To Know More, Do Read: Mid-Year Budget Lowers Iron Ore Price Forecast; Emerging High-Yielding Dividend Opportunity?
The futures contract prices of gold are perfectly reflecting the market anticipation of a tough time ahead (provided economic conditions remain slow) with far contract trading at relatively high prices as compared to the near futures, which further suggests that the convenience yield of gold is currently low as compared to its storage cost.
Comex Gold Futures (Source: Thomson Reuters)
To Know More, About Futures Related Technical Terms, Do Read: An Investors’ Guide for Commodity Valuation and Mining Stocks
Gold Seasonality Indicates Turnaround
Gold Seasonality Chart (Source: Thomson Reuters)

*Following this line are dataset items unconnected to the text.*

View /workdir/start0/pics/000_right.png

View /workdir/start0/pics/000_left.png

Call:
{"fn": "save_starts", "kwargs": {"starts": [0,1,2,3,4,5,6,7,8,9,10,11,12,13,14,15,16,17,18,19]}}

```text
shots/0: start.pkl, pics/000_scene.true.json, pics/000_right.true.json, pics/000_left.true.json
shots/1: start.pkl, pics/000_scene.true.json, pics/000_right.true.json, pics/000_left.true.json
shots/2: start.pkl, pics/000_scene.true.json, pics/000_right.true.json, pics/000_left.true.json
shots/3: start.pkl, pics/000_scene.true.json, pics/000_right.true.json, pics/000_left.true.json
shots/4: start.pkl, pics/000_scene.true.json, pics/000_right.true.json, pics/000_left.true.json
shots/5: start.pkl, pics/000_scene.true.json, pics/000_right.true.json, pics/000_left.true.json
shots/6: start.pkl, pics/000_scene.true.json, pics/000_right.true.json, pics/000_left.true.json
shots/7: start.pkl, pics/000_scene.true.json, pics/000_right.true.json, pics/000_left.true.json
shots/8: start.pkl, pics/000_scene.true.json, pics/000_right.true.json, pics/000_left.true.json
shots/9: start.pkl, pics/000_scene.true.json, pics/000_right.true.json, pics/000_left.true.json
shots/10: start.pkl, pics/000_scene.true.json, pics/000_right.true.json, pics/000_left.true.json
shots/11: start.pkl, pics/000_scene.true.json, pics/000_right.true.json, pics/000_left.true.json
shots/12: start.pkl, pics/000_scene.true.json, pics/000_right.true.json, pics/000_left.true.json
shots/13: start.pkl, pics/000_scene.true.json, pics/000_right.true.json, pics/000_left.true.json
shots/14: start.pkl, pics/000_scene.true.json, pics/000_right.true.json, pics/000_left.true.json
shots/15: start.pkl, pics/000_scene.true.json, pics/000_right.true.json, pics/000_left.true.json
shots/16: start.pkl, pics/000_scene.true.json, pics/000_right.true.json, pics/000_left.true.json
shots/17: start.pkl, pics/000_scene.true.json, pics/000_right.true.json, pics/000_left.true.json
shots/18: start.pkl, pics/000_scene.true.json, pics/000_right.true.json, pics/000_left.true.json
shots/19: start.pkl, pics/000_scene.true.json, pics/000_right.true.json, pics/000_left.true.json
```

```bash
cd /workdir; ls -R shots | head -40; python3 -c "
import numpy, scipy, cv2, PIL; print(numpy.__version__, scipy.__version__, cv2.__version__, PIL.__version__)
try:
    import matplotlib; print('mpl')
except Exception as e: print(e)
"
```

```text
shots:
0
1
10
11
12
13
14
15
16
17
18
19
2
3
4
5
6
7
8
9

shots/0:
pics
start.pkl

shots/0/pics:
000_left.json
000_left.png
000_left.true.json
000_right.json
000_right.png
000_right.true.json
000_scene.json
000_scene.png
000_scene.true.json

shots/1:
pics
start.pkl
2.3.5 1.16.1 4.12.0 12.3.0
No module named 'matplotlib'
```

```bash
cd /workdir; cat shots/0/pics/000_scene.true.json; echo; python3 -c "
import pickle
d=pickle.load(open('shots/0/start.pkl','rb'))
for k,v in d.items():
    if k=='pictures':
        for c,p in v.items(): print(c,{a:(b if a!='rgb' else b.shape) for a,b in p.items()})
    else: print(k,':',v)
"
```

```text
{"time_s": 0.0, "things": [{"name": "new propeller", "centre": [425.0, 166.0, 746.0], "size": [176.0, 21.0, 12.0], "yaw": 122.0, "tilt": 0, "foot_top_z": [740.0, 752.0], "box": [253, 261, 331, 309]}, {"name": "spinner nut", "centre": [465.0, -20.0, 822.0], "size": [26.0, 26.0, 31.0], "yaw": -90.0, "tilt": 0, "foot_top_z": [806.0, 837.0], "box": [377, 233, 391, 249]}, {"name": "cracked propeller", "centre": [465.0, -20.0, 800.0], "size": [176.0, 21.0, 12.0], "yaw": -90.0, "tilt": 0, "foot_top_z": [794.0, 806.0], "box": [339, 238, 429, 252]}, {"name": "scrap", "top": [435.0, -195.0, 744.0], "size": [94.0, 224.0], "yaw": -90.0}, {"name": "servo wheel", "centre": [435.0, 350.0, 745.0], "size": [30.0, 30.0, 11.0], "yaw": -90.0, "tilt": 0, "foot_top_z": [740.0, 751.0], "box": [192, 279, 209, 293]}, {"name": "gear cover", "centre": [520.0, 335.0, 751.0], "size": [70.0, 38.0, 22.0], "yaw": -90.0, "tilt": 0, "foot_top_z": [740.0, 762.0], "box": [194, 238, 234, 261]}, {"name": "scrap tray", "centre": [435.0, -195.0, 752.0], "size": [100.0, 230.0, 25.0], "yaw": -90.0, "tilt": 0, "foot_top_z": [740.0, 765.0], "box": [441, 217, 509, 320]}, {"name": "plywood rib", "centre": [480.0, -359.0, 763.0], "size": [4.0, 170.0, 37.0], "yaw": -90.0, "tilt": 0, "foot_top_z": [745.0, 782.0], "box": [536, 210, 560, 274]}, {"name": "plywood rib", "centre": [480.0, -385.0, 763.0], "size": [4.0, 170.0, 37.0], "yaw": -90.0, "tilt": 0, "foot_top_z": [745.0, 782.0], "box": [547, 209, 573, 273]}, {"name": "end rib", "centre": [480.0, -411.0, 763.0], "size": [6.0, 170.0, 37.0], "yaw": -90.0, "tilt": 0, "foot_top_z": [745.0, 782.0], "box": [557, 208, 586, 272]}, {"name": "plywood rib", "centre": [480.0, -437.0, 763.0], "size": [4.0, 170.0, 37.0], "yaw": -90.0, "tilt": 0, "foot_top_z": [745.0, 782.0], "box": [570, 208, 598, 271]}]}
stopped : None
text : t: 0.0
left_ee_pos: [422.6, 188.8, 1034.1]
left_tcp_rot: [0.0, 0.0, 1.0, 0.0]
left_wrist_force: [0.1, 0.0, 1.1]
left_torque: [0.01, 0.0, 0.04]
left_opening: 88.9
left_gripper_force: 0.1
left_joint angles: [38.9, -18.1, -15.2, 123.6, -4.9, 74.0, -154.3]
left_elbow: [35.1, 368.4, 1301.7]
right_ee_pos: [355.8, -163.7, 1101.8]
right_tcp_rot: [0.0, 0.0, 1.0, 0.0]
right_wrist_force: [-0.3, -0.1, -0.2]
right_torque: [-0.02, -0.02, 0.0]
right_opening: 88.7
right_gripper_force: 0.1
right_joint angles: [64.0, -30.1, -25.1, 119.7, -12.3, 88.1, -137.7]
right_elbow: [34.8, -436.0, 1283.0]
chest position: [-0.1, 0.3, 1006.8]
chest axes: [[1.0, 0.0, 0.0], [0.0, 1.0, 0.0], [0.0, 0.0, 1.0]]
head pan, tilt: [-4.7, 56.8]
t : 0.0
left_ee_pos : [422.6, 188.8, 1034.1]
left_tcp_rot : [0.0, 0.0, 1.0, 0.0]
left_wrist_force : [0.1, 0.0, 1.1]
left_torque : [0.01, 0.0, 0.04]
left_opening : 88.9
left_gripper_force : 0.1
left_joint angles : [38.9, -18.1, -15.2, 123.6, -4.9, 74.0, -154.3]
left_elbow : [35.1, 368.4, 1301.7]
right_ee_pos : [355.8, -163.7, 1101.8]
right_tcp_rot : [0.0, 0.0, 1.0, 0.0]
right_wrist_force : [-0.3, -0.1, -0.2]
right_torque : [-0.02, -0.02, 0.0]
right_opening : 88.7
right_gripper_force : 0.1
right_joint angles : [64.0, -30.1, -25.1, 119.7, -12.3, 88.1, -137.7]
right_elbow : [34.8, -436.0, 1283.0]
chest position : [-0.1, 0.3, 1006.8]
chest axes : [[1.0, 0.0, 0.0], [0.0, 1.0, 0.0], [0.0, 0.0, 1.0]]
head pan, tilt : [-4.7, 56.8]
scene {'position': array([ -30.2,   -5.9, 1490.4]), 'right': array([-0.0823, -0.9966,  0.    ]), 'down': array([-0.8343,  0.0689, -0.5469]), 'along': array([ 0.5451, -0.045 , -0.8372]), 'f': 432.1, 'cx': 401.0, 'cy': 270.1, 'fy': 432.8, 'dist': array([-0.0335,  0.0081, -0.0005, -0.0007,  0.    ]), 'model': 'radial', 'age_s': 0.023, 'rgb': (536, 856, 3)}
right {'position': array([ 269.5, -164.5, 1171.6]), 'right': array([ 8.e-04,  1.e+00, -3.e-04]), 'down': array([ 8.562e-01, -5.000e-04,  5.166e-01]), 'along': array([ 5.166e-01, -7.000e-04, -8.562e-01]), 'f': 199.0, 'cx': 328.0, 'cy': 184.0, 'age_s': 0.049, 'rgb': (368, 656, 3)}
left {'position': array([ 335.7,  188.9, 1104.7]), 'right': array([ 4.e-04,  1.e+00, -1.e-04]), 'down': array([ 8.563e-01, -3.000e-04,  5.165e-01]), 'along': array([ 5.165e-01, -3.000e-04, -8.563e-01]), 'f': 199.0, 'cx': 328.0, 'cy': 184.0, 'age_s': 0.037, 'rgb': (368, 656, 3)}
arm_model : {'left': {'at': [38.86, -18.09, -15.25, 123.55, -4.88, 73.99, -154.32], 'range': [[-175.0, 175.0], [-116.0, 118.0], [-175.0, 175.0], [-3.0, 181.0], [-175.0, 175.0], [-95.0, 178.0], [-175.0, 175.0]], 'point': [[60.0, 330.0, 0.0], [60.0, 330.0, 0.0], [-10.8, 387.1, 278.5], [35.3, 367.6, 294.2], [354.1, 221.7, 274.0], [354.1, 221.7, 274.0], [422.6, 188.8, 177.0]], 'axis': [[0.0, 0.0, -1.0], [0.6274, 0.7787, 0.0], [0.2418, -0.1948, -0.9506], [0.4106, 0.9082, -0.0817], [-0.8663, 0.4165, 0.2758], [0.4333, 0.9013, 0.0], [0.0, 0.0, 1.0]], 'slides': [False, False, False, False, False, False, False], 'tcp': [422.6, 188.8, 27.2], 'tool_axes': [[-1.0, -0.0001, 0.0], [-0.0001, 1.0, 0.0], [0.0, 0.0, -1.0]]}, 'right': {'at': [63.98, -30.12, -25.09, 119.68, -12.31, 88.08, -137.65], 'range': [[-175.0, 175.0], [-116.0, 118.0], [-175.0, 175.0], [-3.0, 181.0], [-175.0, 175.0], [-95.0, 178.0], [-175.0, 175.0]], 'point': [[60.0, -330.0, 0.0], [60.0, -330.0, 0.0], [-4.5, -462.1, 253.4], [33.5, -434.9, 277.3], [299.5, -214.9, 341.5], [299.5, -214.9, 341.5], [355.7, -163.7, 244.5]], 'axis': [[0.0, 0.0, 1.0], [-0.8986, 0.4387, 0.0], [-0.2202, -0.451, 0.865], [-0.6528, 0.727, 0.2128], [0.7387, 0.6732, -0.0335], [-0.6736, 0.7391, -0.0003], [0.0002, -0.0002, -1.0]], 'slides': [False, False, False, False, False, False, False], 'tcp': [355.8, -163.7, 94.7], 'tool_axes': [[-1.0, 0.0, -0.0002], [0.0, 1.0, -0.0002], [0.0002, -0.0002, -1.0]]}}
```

Gold seasonality chart is clearly showing that the gold repeat same pattern in a year with slight variations at time, which could be accounted for shifts in geopolitical and fundamental factors, and it could be seen on the chart, that gold usually recovered in the past at the end of the year, which could bring a Christmas-cherish on the bullion investor’s face.
While the above study reflects that the gold prices might recover soon with decent long-term indication, it would be a show for the eye to witness if the ASX gold mining companies would gain the lost momentum. Especially when the gold mining companies are engaged in aggressive acquisition and development to take advantage of spiked gold prices in the market.